Hari jumat, 4 Maret 2011. sholat Jum’at, aku bukan orang yang religius. Tapi Cukup religius untuk sepenuhnya percaya kepada tuhan dan curhat kepada-Nya. Mengapa aku masih jomblo? Mengapa masih seperti ini, dan masih banyak orang miskin di Indonesia sementara pemimpinnya ribut masalah pelesiran dari satu pesta ke lain pesta. Kaum yang suka pesta juga banyak, masalahnya sangat jauh lebih banyak yang kebutuhan primer saja tidak terpenuhi. Oke cukup, setumpuk ketidak puasan jangan sampai menghiasi hari jum’at yang indah. Cukup masalah jomblo dan berharap punya cukup uang saja.
Aku mengunjungi seorang teman setelahnya. Ditempat temanku itu lagi-lagi aku melihat film. Kali ini bergenre drama. Film drama Jepang yang keren judulnya ‘tears,....’ hehe, lupa! Selesai liat film, langsung cabut! Pamitan pulang ke jombang.
Perjalaman pulang semakin berat karena hujan sementara aku tidak membawa jas hujan. Jadilah aku berbasah basah ria.

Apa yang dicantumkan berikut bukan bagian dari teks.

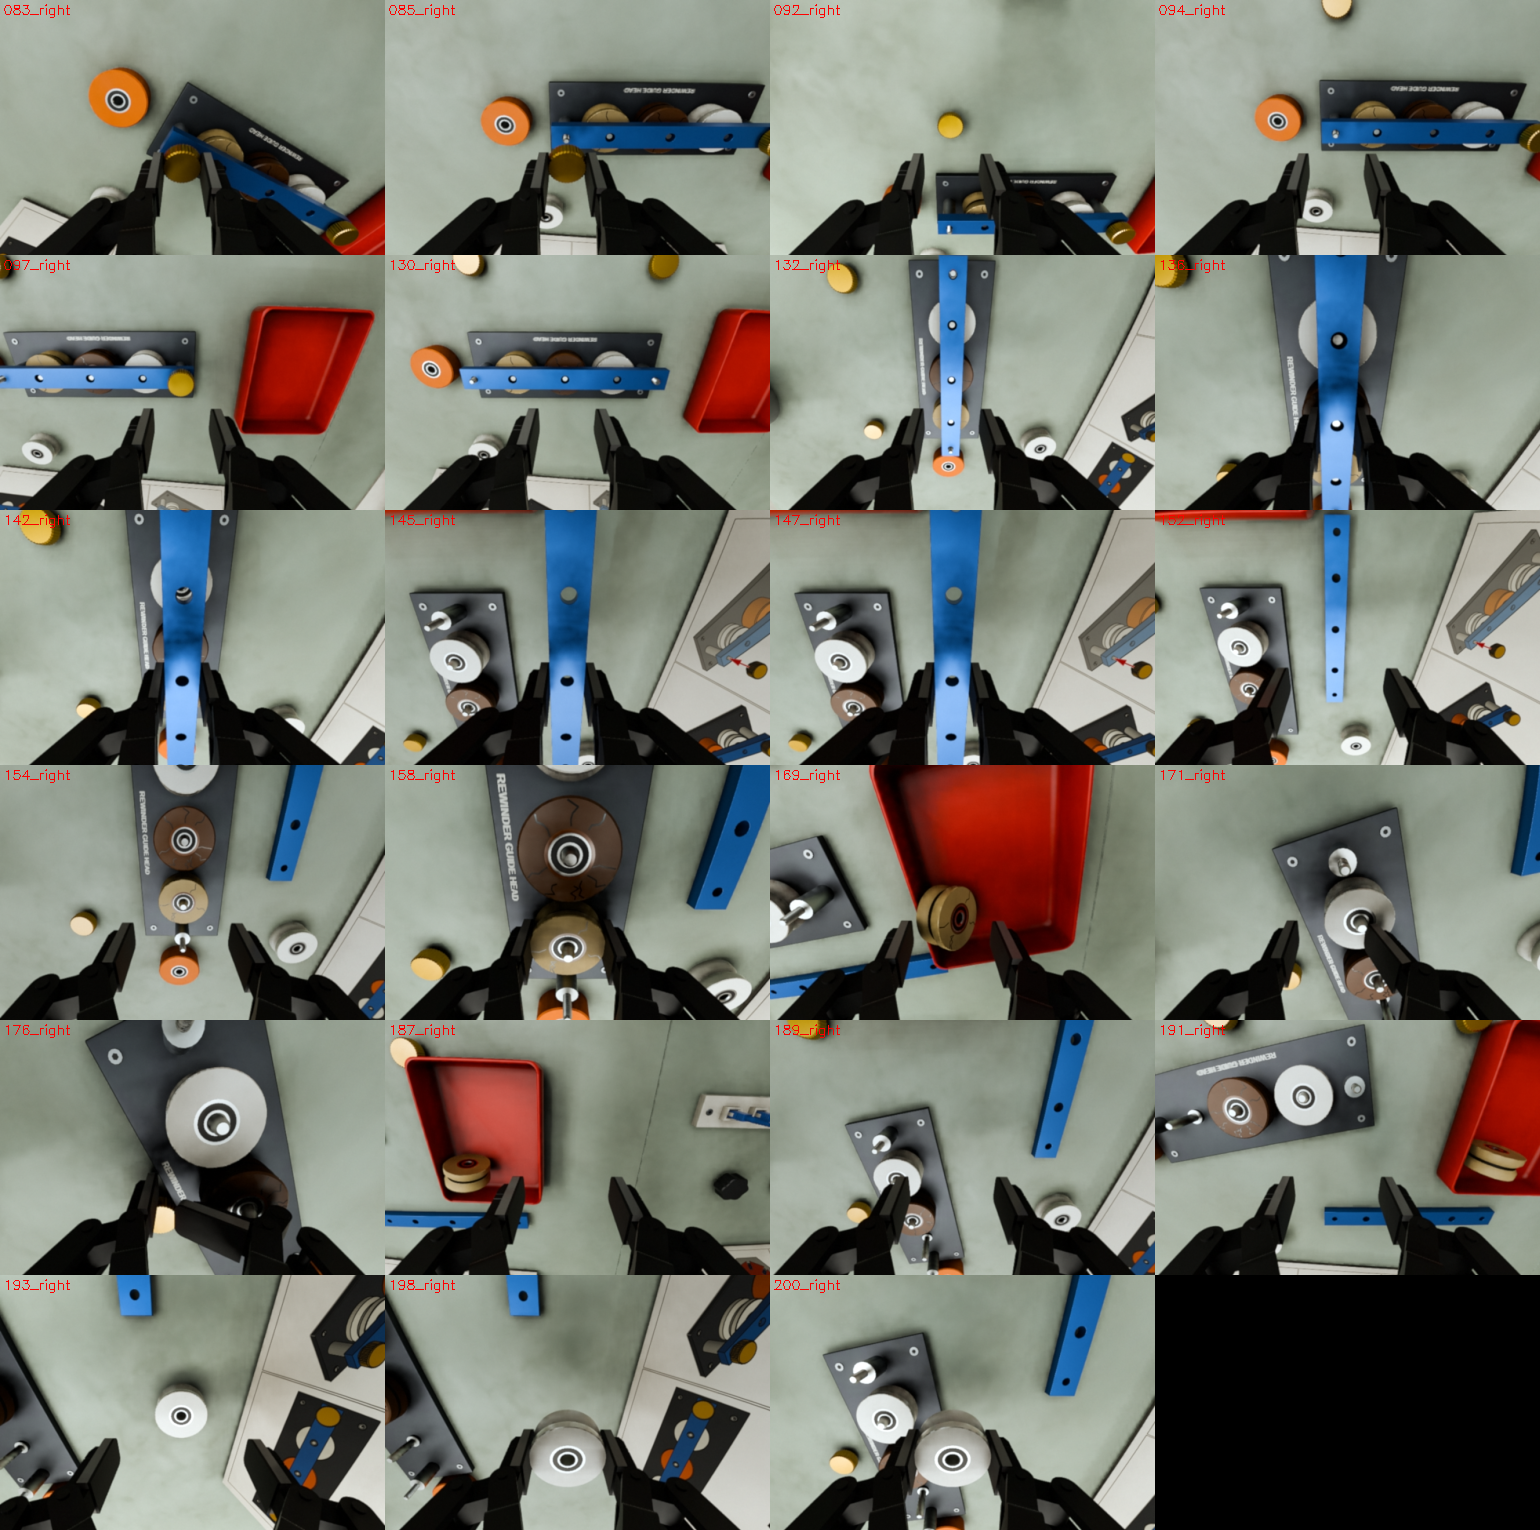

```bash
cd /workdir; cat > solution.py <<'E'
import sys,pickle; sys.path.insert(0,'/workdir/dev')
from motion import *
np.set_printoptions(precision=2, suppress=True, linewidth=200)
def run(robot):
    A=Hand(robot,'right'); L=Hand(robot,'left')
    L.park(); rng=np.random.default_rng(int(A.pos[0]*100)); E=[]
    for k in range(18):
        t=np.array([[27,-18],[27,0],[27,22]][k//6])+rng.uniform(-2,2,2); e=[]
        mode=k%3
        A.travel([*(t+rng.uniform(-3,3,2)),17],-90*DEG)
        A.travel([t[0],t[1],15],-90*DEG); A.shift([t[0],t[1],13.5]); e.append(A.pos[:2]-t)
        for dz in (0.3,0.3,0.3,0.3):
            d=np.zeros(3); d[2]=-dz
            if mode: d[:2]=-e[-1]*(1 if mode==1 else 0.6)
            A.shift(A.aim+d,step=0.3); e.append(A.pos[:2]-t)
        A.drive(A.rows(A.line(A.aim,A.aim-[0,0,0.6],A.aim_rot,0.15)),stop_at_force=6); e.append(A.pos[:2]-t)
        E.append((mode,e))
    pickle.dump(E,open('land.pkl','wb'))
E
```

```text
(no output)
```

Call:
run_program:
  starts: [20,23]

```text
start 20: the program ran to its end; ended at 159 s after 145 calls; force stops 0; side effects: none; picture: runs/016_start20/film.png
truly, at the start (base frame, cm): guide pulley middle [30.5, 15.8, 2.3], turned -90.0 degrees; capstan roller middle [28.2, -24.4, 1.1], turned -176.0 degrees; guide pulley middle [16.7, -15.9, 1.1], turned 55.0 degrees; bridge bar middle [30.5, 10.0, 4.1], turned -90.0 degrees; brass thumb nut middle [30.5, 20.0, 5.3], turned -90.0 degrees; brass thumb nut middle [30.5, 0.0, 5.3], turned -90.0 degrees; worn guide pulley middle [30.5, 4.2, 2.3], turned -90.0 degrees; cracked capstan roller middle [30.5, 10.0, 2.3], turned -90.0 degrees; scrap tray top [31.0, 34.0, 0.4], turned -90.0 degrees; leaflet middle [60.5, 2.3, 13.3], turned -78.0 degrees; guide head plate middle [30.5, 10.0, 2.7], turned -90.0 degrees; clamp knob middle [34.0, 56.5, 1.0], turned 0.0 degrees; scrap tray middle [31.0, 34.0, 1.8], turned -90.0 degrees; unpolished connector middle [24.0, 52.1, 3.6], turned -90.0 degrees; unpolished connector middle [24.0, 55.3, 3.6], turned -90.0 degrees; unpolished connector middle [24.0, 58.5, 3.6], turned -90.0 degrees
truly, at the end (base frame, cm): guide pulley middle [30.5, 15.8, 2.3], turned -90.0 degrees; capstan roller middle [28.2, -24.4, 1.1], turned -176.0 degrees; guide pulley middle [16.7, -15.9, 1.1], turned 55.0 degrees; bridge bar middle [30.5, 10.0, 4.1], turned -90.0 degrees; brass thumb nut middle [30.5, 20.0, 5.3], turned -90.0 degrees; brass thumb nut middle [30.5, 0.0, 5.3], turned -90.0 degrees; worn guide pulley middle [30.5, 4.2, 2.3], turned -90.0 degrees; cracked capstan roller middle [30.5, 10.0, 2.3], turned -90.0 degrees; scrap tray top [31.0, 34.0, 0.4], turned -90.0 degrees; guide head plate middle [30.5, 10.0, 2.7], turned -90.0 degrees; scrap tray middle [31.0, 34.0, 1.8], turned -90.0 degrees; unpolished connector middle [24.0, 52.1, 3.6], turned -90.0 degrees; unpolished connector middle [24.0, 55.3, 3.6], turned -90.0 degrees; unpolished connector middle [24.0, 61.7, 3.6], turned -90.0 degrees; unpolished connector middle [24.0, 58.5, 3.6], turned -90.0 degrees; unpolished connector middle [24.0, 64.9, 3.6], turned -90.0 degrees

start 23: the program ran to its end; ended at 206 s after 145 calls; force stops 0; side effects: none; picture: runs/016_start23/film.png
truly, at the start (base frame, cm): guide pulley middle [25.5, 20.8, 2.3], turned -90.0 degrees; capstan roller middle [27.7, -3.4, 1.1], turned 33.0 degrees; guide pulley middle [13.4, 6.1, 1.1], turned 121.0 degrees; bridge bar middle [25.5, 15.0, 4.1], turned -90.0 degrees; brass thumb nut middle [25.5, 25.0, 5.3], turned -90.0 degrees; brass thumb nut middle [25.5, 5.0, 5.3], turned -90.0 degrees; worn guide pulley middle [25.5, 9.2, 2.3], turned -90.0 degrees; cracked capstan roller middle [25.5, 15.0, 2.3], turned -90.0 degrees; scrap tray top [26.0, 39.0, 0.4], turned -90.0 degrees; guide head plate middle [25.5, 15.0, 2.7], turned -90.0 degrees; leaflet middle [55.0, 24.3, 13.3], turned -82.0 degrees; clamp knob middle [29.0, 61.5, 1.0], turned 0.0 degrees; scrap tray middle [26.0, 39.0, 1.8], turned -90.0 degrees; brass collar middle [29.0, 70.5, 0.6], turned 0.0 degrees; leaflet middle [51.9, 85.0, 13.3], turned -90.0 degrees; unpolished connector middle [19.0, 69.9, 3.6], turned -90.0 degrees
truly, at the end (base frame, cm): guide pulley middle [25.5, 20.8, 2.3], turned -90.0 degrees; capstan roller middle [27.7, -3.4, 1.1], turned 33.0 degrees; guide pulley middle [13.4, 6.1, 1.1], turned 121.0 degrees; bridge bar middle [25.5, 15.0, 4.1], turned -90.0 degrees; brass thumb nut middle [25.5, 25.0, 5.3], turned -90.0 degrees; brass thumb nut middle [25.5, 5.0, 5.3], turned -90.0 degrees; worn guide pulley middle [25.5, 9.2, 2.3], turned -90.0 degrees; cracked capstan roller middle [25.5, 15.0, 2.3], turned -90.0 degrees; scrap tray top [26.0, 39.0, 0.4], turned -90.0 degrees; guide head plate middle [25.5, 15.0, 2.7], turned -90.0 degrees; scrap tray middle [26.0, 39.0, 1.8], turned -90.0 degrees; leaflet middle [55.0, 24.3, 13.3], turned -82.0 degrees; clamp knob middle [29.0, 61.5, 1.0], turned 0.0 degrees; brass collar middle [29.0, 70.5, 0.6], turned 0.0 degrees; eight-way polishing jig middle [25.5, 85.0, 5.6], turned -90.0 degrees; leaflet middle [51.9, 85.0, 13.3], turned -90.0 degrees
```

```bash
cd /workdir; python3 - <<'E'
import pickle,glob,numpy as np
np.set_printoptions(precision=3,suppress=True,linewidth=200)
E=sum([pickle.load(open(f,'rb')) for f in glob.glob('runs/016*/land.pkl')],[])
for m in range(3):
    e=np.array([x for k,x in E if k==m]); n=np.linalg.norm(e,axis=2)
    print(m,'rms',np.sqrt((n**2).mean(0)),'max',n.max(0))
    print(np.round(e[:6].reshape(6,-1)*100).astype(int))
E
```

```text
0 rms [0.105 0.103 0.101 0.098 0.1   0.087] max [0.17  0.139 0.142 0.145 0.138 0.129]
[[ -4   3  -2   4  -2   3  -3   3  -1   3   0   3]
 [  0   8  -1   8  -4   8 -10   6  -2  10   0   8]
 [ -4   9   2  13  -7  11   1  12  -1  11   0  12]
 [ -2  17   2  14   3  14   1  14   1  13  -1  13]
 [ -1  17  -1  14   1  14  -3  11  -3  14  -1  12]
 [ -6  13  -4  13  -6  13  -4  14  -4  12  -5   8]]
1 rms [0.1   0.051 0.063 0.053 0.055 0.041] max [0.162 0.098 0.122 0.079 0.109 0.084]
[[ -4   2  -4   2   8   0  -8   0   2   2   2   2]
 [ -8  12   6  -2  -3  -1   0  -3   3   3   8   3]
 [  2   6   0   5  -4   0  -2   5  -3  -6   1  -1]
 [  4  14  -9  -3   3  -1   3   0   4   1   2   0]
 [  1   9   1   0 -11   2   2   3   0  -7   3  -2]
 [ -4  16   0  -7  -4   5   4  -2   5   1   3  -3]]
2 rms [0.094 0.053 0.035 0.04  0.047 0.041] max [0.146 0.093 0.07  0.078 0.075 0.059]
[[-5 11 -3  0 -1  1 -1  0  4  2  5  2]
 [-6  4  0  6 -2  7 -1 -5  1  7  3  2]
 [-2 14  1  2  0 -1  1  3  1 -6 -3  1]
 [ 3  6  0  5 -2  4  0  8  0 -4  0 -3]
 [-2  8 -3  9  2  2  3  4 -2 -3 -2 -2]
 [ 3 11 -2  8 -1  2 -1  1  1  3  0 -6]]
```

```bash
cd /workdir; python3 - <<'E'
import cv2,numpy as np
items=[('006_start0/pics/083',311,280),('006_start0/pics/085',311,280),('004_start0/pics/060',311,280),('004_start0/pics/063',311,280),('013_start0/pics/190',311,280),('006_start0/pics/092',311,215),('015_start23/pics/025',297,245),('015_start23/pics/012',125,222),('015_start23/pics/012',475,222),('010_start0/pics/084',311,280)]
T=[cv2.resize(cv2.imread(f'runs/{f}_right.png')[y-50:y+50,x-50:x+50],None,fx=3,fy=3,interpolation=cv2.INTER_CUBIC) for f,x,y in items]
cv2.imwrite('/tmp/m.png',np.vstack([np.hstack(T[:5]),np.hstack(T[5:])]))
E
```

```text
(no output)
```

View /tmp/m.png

Sekedar mengisi perut diwarung pinggir jalan. Tanpa disangka-sangka yang punya warung ternyata cantik. Tante-tante yang ramah, berambut lurus dengan wajah oriental. Acara makan-makan selesai, siap melepaskan selembar uang yang hampir satu-satunya. Melihatku si tante bilang, “kok wajahnya kelihatan pucat?!”. Aku Cuma nyengir, ya beginilah kalau berkendara selama tiga jam dengan badan capek, tidur Cuma empat jam lalu berkendara tiga jam lagi dalam keadaan hujan. Nah, masih untung Cuma wajah pucat.
Sampai dirumah pukul tujuh malam. Aku masih tidak tahu, kenapa aku melakukan perjalanan ini. Ajaib bukan. Jangan-jangan hidup kita seperti itu. Tidak tahu alasan untuk apa kita hidup?!.